How did the Federal Reserve get started?
The book "The Creature from Jekyll Island" by G. Edward Griffin provides a comprehensive account of the founding of the Federal Reserve, revealing the true motivations behind its establishment.
The Federal Reserve, a central institution in the American financial system, is commonly seen as a government entity aimed at ensuring economic stability. However, a closer look at its origins, especially the events preceding its establishment, presents a different story.
The Jekyll Island Meeting: A Cartel in the Making
The story of the Federal Reserve begins on Jekyll Island, where a secretive meeting was held in 1910. The participants of this meeting were not just any group of individuals; they were some of the most powerful bankers and financiers of the time, including representatives of the Morgan, Rockefeller, and Warburg interests.
These men, who controlled vast amounts of the world's wealth, gathered with a clear purpose: to create a banking cartel that would allow them to maintain control over the nation's financial resources while minimizing competition from smaller banks.
The meeting was highly secretive. Attendees, including Nelson Aldrich, Frank Vanderlip, Henry P. Davison, and Paul Warburg, took great pains to keep their identities and the purpose of their gathering hidden. They knew that if the public or the government found out about their true intentions, their plan would be foiled.
Manipulating Public Perception
One key challenge the Jekyll Island group faced was presenting their plan in a way that would be acceptable to Congress and the American public.

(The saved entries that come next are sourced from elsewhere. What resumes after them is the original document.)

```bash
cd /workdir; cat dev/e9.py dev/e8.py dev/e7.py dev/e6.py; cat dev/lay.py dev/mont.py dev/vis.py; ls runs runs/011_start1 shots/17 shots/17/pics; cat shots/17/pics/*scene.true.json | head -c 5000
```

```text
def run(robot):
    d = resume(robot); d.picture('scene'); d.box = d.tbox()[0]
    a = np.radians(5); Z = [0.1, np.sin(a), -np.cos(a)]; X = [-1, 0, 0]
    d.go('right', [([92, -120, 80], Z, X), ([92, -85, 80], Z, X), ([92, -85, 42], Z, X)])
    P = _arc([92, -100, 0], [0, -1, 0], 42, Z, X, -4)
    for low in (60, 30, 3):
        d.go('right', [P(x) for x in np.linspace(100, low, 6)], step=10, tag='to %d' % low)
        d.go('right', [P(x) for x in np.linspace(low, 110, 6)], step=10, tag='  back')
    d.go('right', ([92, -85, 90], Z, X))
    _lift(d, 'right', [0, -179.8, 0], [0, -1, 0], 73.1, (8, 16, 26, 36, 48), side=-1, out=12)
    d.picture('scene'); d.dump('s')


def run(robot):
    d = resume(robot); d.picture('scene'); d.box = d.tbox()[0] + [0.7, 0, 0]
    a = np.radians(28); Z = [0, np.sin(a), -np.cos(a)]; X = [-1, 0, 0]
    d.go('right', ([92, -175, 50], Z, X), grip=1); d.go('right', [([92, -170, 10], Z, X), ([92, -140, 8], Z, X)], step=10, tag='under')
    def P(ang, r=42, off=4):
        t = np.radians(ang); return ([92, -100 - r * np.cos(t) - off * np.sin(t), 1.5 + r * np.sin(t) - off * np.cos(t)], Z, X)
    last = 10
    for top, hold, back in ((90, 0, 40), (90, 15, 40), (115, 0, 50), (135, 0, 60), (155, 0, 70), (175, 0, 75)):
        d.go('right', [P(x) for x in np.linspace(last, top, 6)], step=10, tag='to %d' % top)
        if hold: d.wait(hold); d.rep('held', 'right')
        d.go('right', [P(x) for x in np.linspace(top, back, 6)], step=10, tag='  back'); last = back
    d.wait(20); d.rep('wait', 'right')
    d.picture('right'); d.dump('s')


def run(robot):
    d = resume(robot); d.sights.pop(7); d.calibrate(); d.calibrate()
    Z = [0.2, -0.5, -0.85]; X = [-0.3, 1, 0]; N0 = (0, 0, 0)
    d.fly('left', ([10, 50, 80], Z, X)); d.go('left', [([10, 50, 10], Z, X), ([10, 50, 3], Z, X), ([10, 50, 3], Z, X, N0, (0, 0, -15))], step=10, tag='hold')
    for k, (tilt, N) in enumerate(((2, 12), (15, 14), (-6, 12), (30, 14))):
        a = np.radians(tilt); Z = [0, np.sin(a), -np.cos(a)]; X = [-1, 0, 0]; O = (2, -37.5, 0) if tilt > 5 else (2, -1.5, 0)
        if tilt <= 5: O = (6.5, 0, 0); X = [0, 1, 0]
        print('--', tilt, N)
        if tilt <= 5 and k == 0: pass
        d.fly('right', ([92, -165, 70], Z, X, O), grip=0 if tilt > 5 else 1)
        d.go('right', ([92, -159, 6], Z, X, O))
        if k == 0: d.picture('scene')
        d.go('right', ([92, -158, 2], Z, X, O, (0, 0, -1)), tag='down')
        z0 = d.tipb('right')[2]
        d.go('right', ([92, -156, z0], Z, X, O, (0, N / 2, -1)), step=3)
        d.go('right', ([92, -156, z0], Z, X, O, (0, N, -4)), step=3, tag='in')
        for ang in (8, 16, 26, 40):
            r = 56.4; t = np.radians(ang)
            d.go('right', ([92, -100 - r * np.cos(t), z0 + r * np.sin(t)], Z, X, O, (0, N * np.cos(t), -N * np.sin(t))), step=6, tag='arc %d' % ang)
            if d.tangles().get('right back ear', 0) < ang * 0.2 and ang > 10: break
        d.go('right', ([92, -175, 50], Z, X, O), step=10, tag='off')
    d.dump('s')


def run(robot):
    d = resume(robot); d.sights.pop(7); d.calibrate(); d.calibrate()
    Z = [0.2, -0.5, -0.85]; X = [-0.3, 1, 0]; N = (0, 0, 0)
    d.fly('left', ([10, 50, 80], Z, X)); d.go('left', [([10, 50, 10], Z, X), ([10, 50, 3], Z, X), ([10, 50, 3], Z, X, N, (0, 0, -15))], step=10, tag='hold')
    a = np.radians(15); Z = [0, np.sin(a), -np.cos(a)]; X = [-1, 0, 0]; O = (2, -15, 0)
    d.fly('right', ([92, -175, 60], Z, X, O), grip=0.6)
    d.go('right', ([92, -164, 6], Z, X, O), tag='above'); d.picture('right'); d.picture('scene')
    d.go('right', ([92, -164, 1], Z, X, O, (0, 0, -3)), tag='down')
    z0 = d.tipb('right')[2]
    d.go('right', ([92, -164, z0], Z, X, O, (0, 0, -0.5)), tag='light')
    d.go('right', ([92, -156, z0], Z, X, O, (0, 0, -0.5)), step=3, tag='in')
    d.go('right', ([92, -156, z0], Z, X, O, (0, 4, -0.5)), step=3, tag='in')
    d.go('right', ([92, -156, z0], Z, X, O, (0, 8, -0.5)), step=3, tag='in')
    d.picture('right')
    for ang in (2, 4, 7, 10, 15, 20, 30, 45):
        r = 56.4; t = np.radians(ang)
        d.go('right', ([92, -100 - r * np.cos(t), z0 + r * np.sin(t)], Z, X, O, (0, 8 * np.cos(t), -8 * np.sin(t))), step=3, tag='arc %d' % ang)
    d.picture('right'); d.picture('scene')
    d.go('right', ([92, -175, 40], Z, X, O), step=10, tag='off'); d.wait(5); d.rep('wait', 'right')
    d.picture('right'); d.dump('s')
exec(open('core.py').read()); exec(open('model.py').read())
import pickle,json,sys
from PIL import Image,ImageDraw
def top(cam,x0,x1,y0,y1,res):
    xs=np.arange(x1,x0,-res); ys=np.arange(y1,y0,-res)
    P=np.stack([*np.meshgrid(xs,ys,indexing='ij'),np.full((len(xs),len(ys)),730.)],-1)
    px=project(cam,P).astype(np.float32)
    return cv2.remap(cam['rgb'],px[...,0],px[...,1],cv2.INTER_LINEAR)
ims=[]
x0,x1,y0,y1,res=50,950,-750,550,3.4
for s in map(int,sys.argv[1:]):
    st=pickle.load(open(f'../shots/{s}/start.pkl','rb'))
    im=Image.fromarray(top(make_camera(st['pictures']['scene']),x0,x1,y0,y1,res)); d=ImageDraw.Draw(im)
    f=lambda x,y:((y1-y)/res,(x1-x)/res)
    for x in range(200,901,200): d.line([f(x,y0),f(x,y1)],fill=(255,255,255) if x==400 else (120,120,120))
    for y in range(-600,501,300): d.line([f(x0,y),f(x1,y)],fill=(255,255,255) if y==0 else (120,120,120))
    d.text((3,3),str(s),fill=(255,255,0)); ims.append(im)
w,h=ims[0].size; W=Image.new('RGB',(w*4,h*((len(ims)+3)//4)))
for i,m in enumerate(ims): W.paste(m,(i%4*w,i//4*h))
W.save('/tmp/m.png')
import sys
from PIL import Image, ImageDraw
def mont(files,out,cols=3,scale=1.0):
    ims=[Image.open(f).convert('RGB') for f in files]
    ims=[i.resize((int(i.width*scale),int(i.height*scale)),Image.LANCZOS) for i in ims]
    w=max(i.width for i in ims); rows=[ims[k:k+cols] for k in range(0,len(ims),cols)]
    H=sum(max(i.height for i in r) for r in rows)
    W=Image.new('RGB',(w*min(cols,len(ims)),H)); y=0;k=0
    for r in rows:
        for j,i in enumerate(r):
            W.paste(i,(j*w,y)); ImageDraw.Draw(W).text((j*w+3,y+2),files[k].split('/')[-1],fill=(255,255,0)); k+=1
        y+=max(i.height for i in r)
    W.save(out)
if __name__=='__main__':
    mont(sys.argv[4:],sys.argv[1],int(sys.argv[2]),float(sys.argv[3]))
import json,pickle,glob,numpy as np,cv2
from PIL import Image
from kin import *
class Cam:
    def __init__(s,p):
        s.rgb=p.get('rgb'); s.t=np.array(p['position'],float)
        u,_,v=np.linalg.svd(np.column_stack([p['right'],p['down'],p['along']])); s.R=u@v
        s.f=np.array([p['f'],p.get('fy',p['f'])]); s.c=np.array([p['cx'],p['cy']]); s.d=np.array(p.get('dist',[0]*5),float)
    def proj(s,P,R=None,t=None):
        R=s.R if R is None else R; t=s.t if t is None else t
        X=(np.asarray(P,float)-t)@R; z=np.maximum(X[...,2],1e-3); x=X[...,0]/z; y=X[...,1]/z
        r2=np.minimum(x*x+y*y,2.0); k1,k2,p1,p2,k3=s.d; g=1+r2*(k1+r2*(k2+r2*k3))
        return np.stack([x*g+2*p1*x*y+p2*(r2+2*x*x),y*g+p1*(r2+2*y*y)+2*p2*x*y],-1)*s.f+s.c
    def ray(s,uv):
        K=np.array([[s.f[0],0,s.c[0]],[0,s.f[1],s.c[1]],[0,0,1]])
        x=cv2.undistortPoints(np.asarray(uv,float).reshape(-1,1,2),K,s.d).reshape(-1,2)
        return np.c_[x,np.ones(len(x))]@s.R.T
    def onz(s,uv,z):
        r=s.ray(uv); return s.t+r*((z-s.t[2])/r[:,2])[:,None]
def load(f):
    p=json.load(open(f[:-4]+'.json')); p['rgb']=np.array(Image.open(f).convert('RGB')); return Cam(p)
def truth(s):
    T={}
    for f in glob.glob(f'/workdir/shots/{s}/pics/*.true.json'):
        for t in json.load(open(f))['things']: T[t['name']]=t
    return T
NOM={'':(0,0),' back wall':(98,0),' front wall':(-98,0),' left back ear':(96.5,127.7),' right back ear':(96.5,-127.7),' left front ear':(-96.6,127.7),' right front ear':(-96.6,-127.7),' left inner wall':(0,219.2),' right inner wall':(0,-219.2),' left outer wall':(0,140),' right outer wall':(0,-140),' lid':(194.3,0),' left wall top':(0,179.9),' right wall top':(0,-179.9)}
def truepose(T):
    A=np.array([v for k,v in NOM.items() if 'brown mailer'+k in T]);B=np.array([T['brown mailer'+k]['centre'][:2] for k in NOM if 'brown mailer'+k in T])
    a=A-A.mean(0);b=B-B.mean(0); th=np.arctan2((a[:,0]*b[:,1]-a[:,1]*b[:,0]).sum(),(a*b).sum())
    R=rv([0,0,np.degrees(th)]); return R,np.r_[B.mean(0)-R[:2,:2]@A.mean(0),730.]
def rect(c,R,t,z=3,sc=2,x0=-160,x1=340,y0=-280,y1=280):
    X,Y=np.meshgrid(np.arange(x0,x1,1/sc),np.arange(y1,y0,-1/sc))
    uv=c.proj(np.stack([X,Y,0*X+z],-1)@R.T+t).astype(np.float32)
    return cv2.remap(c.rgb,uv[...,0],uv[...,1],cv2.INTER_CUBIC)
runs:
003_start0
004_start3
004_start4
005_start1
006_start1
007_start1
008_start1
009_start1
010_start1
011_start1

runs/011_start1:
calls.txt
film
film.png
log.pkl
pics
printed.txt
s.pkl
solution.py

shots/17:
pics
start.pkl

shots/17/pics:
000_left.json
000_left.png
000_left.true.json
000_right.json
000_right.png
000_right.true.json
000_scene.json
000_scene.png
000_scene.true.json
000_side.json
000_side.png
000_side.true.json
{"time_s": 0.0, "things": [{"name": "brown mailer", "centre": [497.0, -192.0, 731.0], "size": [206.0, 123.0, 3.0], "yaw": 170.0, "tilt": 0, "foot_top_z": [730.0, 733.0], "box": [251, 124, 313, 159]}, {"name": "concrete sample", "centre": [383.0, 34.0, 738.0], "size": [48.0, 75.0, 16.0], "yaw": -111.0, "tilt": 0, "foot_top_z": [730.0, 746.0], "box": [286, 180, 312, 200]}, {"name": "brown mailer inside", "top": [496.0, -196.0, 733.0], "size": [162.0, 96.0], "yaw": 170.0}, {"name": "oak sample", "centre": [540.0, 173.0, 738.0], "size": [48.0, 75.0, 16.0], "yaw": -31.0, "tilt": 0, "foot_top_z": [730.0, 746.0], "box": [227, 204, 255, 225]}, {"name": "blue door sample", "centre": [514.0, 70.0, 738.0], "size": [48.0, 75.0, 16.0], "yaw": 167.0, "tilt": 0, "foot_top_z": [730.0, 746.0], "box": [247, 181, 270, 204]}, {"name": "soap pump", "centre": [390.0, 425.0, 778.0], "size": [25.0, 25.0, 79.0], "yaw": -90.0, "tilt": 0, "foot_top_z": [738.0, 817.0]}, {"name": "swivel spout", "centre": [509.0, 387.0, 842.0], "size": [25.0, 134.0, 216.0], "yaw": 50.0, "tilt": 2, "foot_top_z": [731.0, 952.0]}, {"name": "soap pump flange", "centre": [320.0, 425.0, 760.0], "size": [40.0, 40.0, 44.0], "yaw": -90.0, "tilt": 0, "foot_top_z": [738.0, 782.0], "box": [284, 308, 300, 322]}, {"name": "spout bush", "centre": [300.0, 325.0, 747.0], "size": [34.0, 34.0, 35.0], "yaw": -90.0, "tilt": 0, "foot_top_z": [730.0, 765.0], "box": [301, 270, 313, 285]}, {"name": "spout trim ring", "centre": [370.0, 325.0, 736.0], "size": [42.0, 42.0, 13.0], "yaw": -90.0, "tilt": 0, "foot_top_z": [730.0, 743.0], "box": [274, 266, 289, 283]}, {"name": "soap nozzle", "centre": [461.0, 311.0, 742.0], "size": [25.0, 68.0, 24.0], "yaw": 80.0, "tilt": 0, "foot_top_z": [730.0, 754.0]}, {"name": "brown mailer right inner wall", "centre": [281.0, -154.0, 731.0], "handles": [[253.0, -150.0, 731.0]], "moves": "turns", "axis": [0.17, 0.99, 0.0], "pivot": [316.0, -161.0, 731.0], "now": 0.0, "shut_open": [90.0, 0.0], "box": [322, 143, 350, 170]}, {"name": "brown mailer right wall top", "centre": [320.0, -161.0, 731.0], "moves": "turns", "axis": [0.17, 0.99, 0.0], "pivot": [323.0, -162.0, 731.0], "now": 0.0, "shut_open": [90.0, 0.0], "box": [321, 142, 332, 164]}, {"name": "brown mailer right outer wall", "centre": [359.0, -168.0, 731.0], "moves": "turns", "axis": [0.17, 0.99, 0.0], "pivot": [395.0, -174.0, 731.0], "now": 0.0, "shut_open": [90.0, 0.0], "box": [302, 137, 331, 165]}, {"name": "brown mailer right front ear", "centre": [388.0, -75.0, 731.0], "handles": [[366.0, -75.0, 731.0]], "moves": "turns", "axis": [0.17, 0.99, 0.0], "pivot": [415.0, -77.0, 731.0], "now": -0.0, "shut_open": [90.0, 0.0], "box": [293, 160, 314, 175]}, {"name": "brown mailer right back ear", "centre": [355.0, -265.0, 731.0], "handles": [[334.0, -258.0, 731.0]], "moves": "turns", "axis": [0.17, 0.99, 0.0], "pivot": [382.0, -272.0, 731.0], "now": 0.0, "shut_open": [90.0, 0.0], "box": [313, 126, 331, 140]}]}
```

The concept of a central bank, particularly one controlled by private interests, was likely to be met with suspicion and opposition. To overcome this, the group devised a strategy to present the Federal Reserve as a decentralized institution that would prevent financial panics and ensure economic stability.
They avoided using the term "central bank" and emphasized the Federal Reserve's regional structure to create the illusion of a system that was not dominated by Wall Street.
The manipulation of public perception was crucial for the successful passage of the Federal Reserve Act. By convincing the public and lawmakers that the Federal Reserve was a necessary reform to prevent future financial crises, the architects of the system established a central bank that served their interests under the guise of a government agency.